Although some 200,000 refugees reside in India, the central government lacks a national legal or policy regime concerning refugees. India is also not a signatory to either the 1951 United Nations Refugee Convention or the 1967 UN Protocol on Refugees. In the absence of international obligations or a national policy, the law that applies to asylum-seekers is the Foreigner’s Act of 1946, which gives the government the power to restrict the movement of non-Indian citizens not just into India but also within the country. The Foreigner’s Act – which defines a foreigner broadly as any person “who is not a citizen of India” – is vague about the differences between temporary residents, tourists, travelers, economic migrants, and refugees.

At present, the Indian government only recognizes about 110,000 Tibetans and 102,000 Sri Lankans as refugees. This may appear arbitrary, but is the product of political considerations. Tibetans who accompanied the Dalai Lama to India in 1959 were allowed to remain as refugees on the grounds that they were fleeing persecution by Chinese forces. They have been provided assistance and protection by the Indian government, and have freedom of movement and access to residence and work permits.

Sri Lankans began migrating to India in 1983 after the outbreak of a civil war between the Sri Lankan government and Tamil separatists. Over 67,000 Sri Lankan refugees remain in Indian camps, and a further 35,000 reside elsewhere in India, although some are in the process of returning. While provided with shelter, food, and allowances in designated camps and access to the informal labor market, their freedom of movement and employment opportunities are limited. Since 2012, India has also granted stay visas or long term visas to both Tibetan and Sri Lankan refugees. These have proved more popular with Tibetans, while Sri Lankans have been more liable to opt for voluntary repatriation.

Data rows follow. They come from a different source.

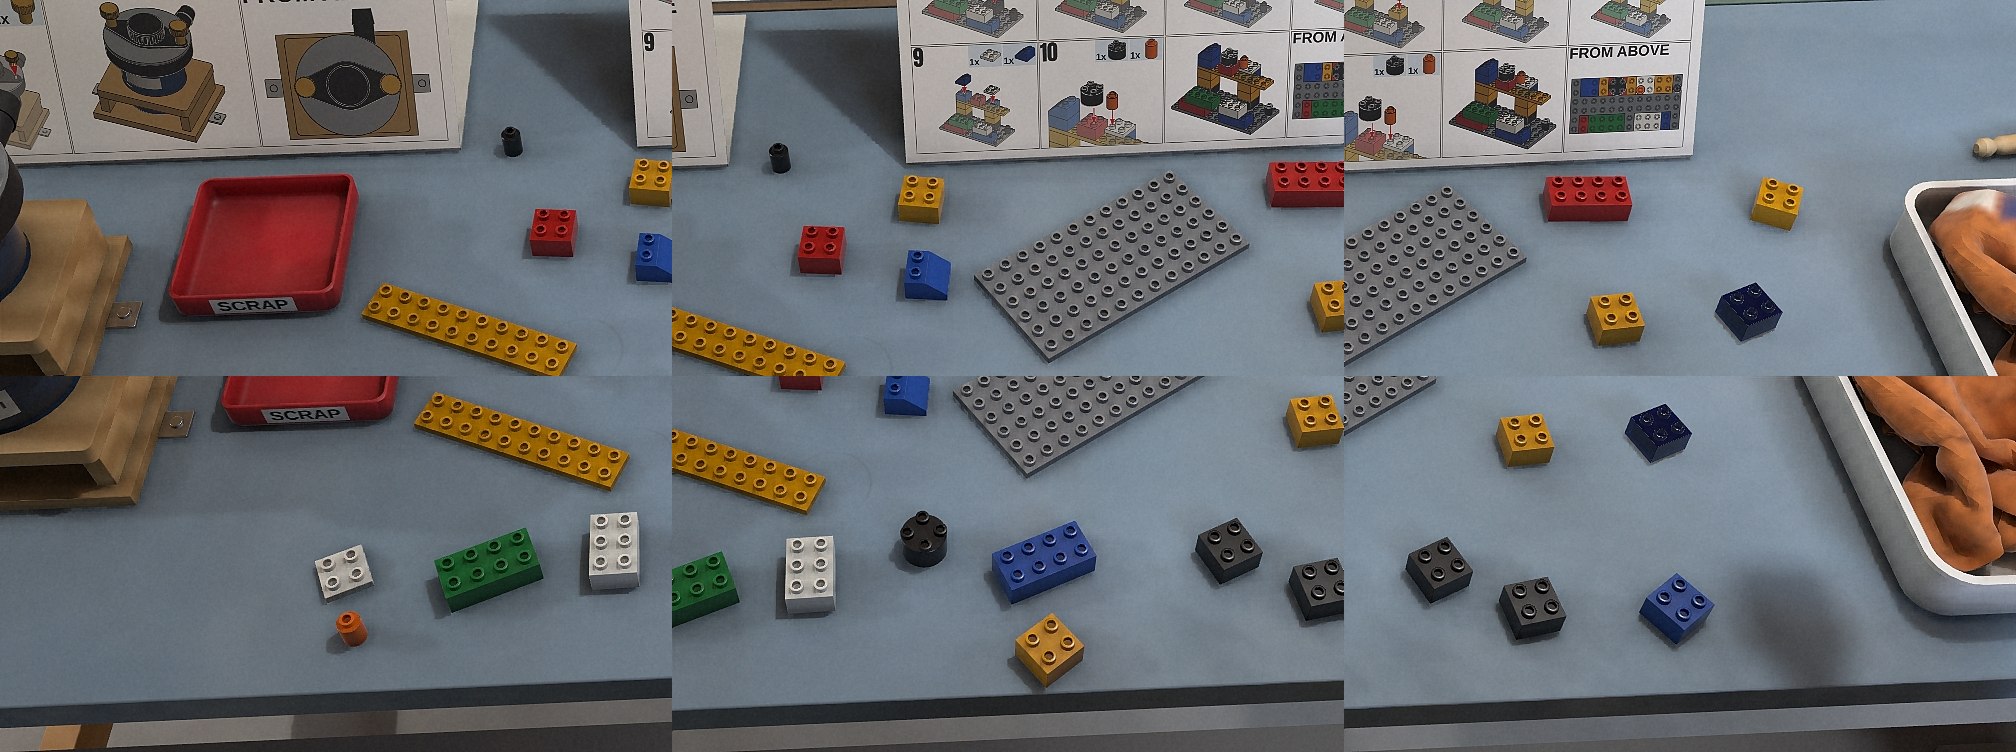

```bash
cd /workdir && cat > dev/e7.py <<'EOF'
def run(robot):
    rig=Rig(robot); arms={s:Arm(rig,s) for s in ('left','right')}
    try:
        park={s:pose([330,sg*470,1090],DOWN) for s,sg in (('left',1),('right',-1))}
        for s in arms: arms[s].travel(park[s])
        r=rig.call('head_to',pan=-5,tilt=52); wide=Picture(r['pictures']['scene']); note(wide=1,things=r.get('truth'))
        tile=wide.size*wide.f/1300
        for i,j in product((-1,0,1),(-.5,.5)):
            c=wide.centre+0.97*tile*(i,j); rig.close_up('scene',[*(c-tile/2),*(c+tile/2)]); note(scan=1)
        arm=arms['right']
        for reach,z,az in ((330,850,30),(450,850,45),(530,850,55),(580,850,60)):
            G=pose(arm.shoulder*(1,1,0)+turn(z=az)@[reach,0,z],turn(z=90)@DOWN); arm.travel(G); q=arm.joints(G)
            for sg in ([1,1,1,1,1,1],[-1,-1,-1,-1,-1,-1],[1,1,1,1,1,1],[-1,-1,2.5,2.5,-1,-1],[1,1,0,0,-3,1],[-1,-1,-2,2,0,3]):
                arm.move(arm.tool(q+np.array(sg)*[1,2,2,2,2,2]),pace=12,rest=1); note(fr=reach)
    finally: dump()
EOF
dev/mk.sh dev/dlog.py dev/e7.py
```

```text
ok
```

By contrast, groups from Bangladesh and Pakistan have generally been considered economic migrants by the Indian government. For example, the Indian government never formally regarded those fleeing Bangladesh (then East Pakistan) in 1971 as refugees, despite providing them with considerable aid and assistance. This may have helped ensure their return following the conclusion of the India-Pakistan War in late 1971 that resulted in Bangladesh’s independence.

India’s ambiguity concerning its refugee policy does confer certain advantages. Specifically, it grants discretionary powers to the government to designate refugees and offer them asylum and other benefits. Creating a national policy or joining an international convention would hold India to certain standards and possibly limit options. India’s ambiguity has also led to its developing a unique relationship with the UN High Commissioner for Refugees (UNHCR). India allows the UNHCR to recognize, register, and protect certain groups of people as refugees after evaluating their claims on a case-by-case basis. So, for example, the UNHCR has registered refugees from Myanmar, Afghanistan and Somalia who continue to be treated as “foreign nationals” by the Indian government. More recently, the UNHCR has had to deal with Iraqi and Palestinian applicants seeking to reside in India temporarily, until they can be resettled in third countries such as the United States, United Kingdom, Germany, and Australia.

An Indian crackdown on illegal immigrants – including Rohingya – is consistent with its traditional hesitation about automatically designating asylum seekers as refugees. Over the years, the Indian government has provided assistance to the likes of Bangladeshis and Afghans fleeing war and persecution, but has created disincentives for them to stay on in India permanently. In the absence of a standard refugee policy, we can expect this approach to continue.